Academic Catalog


Foothill College Course Outline of Record

Foothill College Course Outline of Record
Heading Value
Units: 2
Hours: 6 laboratory per week (72 total per quarter)
Advisory: UC transferability is limited to 3 units maximum for ANTH 16L, 17L & 18L; not open to students with credit in ANTH 8LX.
Degree & Credit Status: Degree-Applicable Credit Course
Foothill GE: Non-GE
Transferable: CSU/UC
Grade Type: Letter Grade (Request for Pass/No Pass)
Repeatability: Not Repeatable

Student Learning Outcomes

  • Students will practice and apply understandings of archaeological laboratory methods and techniques of archaeology, including cataloging, care and analysis of artifacts, bone recognition, and archaeological excavation.
  • Students will learn how to critically analyze and interpret laboratory data gathered from archaeological fieldwork.
  • Students will apply anthropological principles for solving human problems on the local, regional and world scales.


An introduction to intermediate level laboratory methods and techniques of archaeology using the scientific method, including cataloging, care and analysis of artifacts, bone recognition, and archaeological excavation. This course will further develop concepts within an anthropological research framework, focusing on guided laboratory analysis of active archaeology research projects. Students develop expertise in detailed laboratory research and write about the techniques, tools, laboratory terminology and processes of laboratory research at an intermediate level. Students will use archaeology vocabulary in verbal and written class reports based on active research projects.

Course Objectives

The student will be able to:
A. construct and modify a catalog of artifacts.
B. analyze and classify subcategories of artifacts in order to understand temporal periods or behaviors in the past.
C. differentiate data to be used to answer research questions.
D. apply these understandings to create the reconstruction and understanding of prehistoric culture.
E. debate the outcomes of the research.

Course Content

A. Introducing artifact types
B. Processing of artifacts from collections
C. Classification and typology
D. Archaeological project introduction
E. Beginning materials analysis
F. Database formation: Access vs. Excel
G. Chipped stone technology
1. Video: Bradley Flint-Knapping
2. Manufacture of lithics
3. Analysis of lithics
H. Groundstone
I. Ceramics
1. Pottery production
2. Pottery analysis
3. Geochemical analysis
a. XRF
b. Mass-spectrometry
c. Petrography
J. Historic artifacts: metal and glass; pipe stems
K. Shells
L. Illustration: drawing/drafting
M. Osteology and zooarchaeology (animal remains)
1. Forensics
2. Faunal specimen preparation
3. Faunal analysis
N. Geophysics: ground penetrating radar
O. Plant remains
1. Flotation
2. Paleoethnobotany
P. Perishables: basketry, textiles, wood, hides, and others
Q. Relational databases
R. Geographic Information Systems (GIS)
S. Building artifact databases for analysis
T. Student projects: materials analysis

Lab Content

A. Laboratory exercises and demonstrations: Weekly lab exercises. Each lab exercise may include individual or group participation and covers assigned reading and lecture topics.
1. Pottery analysis
2. Lithic analysis
3. Preparation of samples for analysis
4. Cataloguing artifacts
5. Materials identification

Special Facilities and/or Equipment

When taught via Foothill Global Access, on-going access to computer with email software and hardware; email address.

Method(s) of Evaluation

Methods of Evaluation may include but are not limited to the following:

A. Ability to learn and practice archaeological skills in laboratory and sites
B. Skill in excavating and recording information
C. Discussion of work performed
D. Written report

Method(s) of Instruction

Methods of Instruction may include but are not limited to the following:

A. Lecture
B. Discussion
C. Oral presentations
D. Laboratory

Representative Text(s) and Other Materials

Sutton, Mark, and Brooke Arkush. Archaeology Laboratory Methods: An Introduction. 6th ed. Kendall/Hunt Publishing Company, 2014.

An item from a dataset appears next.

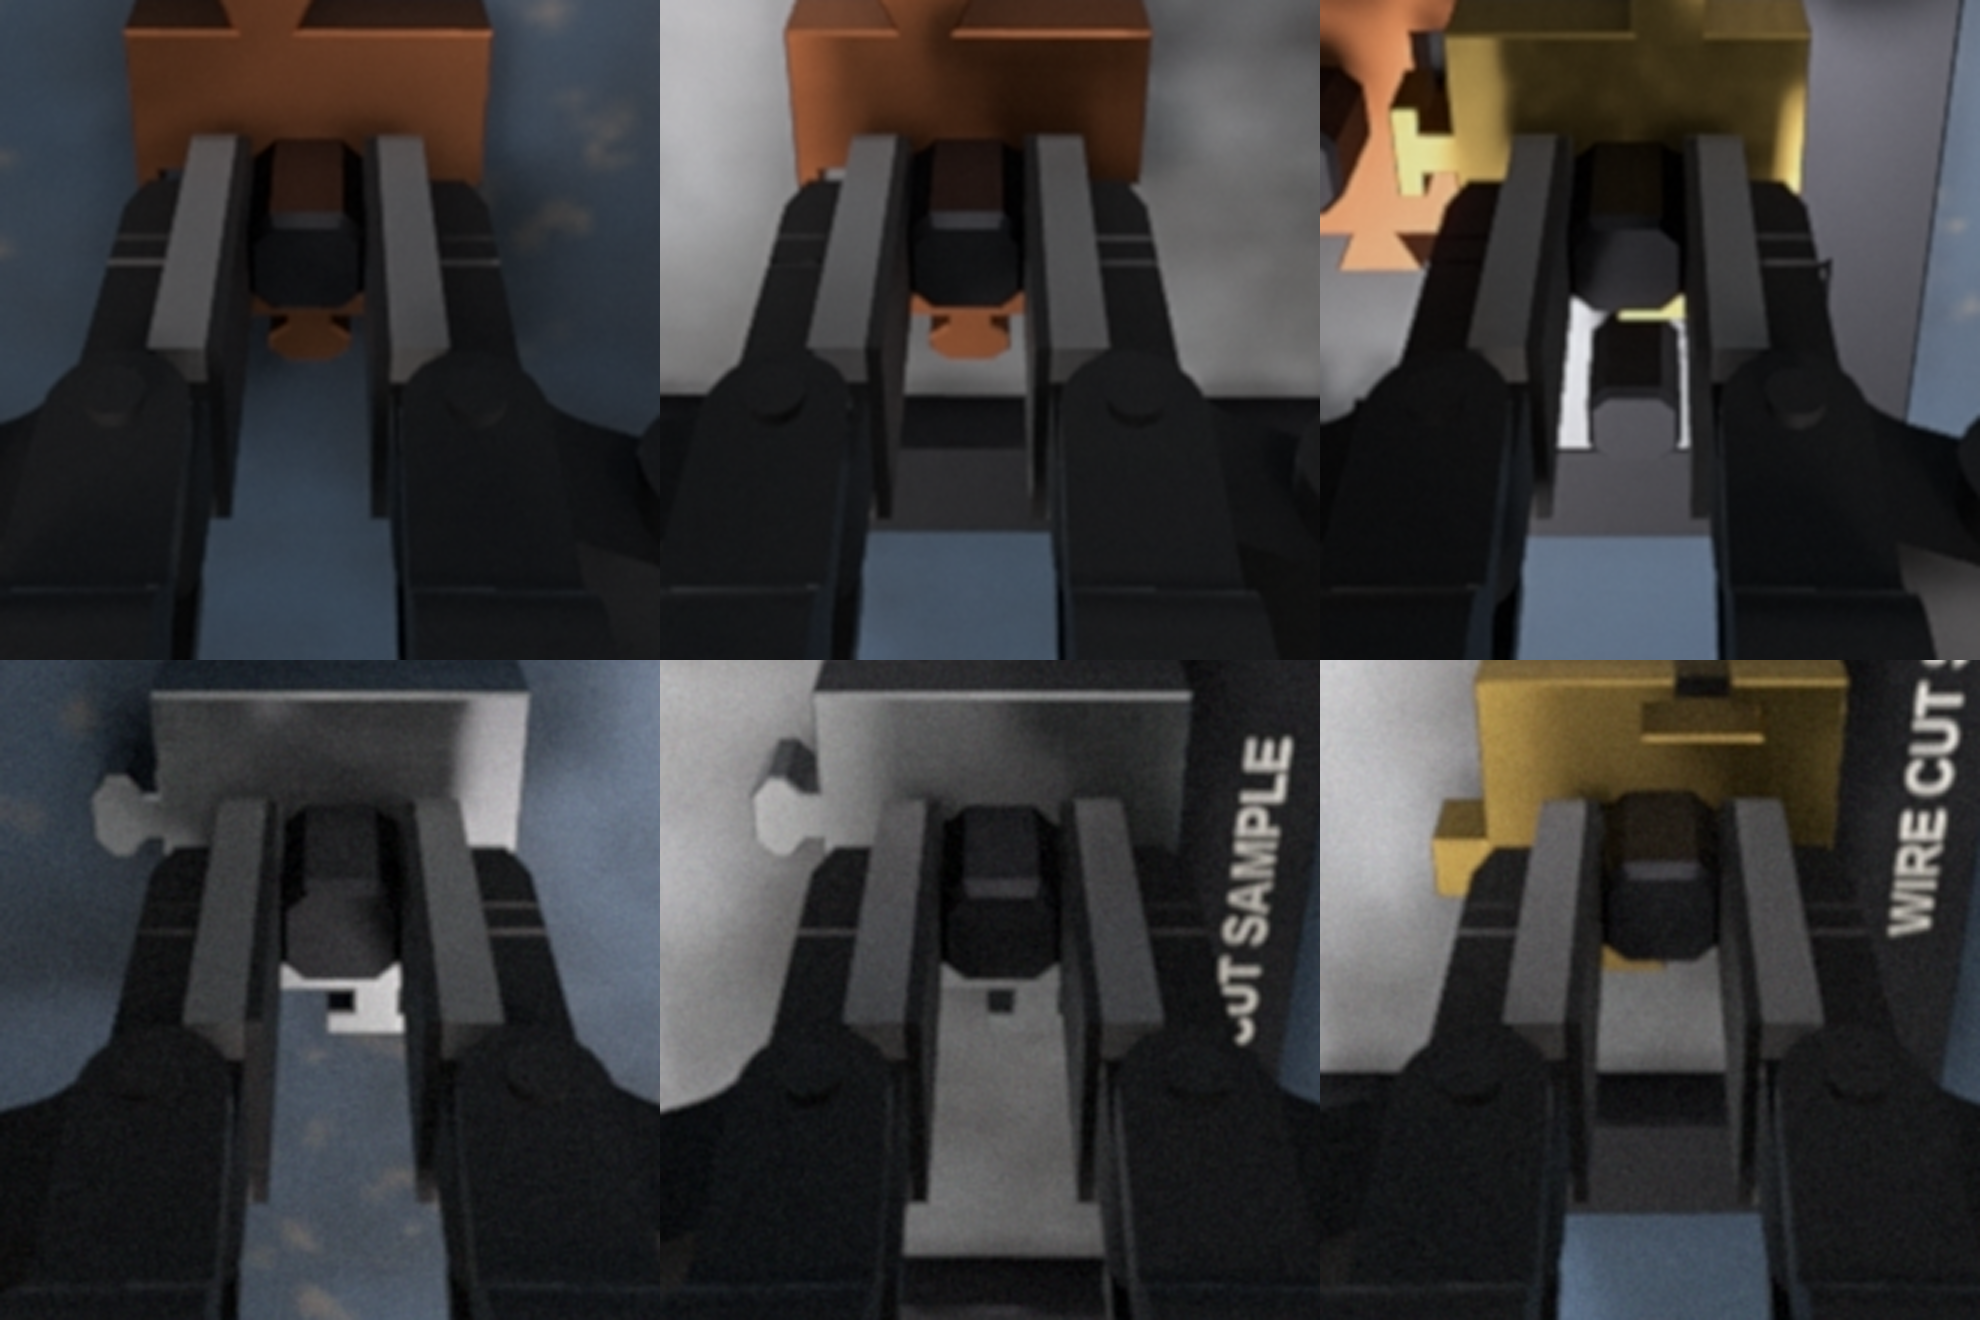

NOTE: Although this text is older than the suggested "5 years or newer" standard, it remains a seminal text in this area of study.


Types and/or Examples of Required Reading, Writing, and Outside of Class Assignments

A. Weekly examination of different subjects.

B. Using real data students conduct independent research assignments on data collected from field projects and present preliminary analysis of artifacts.